James Hyman is a name synonymous with pop culture preservation. With a career that began in the heyday of MTV Europe during the 1990s, James has spent decades immersed in the worlds of music, media, and youth culture. As a producer, programmer, and presenter at MTV, he helped shape the channel’s content at a time when it was defining the visual language of a generation.
But while James was curating content on-screen, he was also building something much larger behind the scenes: a vast and meticulously organised archive of magazines, spanning everything from mainstream fashion titles and music publications to niche underground press.
What began as a personal interest quickly evolved into a professional mission. Recognising the cultural significance of print media, especially as the digital age accelerated, James began acquiring and cataloguing materials that captured moments in time. His goal is to preserve and champion the voices, visuals, and trends that have shaped modern history.
This lifelong commitment has earned James a Guinness World Record for the largest collection of magazines in the world - over 50,000 individual magazines and counting. His archive, known as HYMAG, is now one of the most comprehensive and diverse collections of printed popular culture ever assembled. And now, that archive is entering a new phase.
James’ commitment to preserving printed culture has always gone hand in hand with a desire to make it accessible. That’s why we’re excited to be working with him on the next stage of the HYMAG journey: bringing the archive online through PastView, our digital access and discovery platform.

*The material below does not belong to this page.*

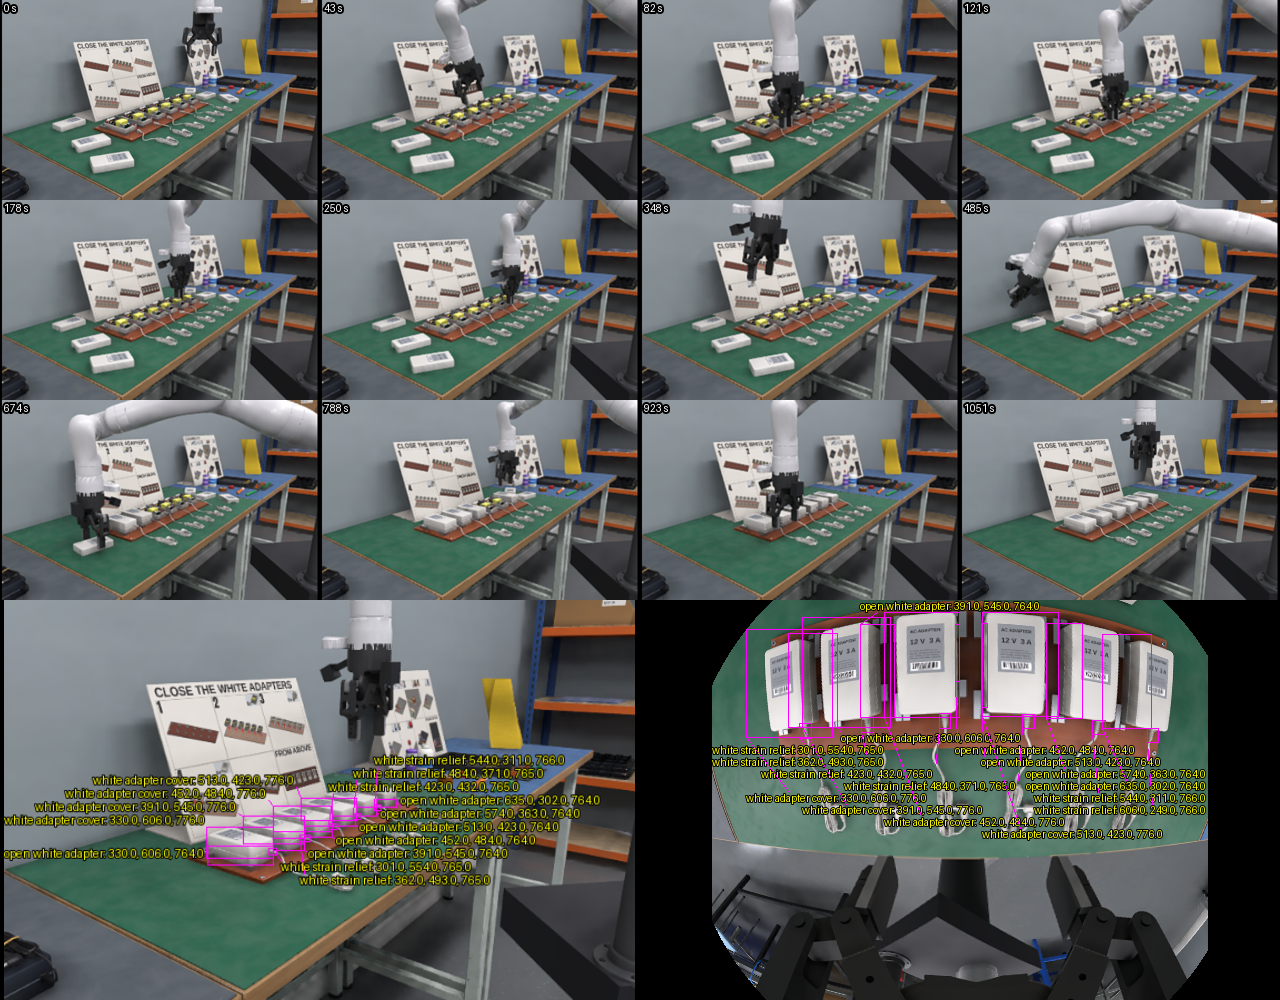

The first milestone is making the entire run of The Face magazine available to search, explore, and enjoy online. Spanning May 1980 to May 2004, this remarkable collection captures 283 issues of the legendary magazine across three volumes.
Often referred to as the style bible of its time, The Face was much more than a fashion magazine - it was a cultural touchstone. Covering music, film, photography, nightlife, and youth identity from 1980 to 2004, it shaped the tone of generations and launched the careers of now-iconic creatives. By digitising and publishing this influential title on PastView, we’re not only safeguarding its legacy but opening it up for researchers, educators, and fans around the world.
This is just the beginning.
The long-term goal is to digitise and publish the full HYMAG collection - a treasure trove of printed history - on PastView. As we work through this monumental archive, piece by piece, we’ll be enabling unprecedented access to materials that would otherwise remain tucked away in boxes and storage units.
For a collection as vast and eclectic as HYMAG, discoverability is everything. That’s where PastView comes in.
Our platform has been designed not just to house digitised material, but to make it searchable, navigable, and meaningfully accessible. With advanced text recognition, users can find specific references instantly - whether it’s a celebrity name, a fashion trend, or a pivotal moment in cultural history. Deep-zoom functionality allows for detailed exploration of imagery, while our immersive Book Explorer offers a near-tactile experience, letting you flip through digital pages as if holding the magazine in your hands.
As James puts it:
“With PastView, the world's largest magazine collection is now at your fingertips. No time is wasted in your research requests - type in a search and highly relevant results are delivered in seconds. It frees up time to explore and reflect on what you discover.”
This level of precision and speed is transformative for researchers, creatives, students, and culture lovers alike. What was once a painstaking process of sifting through physical archives for inspiration or information, is now a streamlined, enjoyable experience.
The Face is just the beginning. With every new title we bring online, PastView becomes a richer portal into the cultural evolution of the past four decades of fashion, music, style and politics.
By partnering with James Hyman and the HYMAG team, we’re not just digitising magazines, we’re preserving cultural memory and making it available to anyone, anywhere. Whether you're a designer seeking inspiration, a researcher uncovering hidden narratives, or simply someone fascinated by the evolution of style, media, and identity, this growing digital archive is for you.
With The Face now live and more titles on the way, this marks an exciting new era for pop culture preservation - powered by PastView.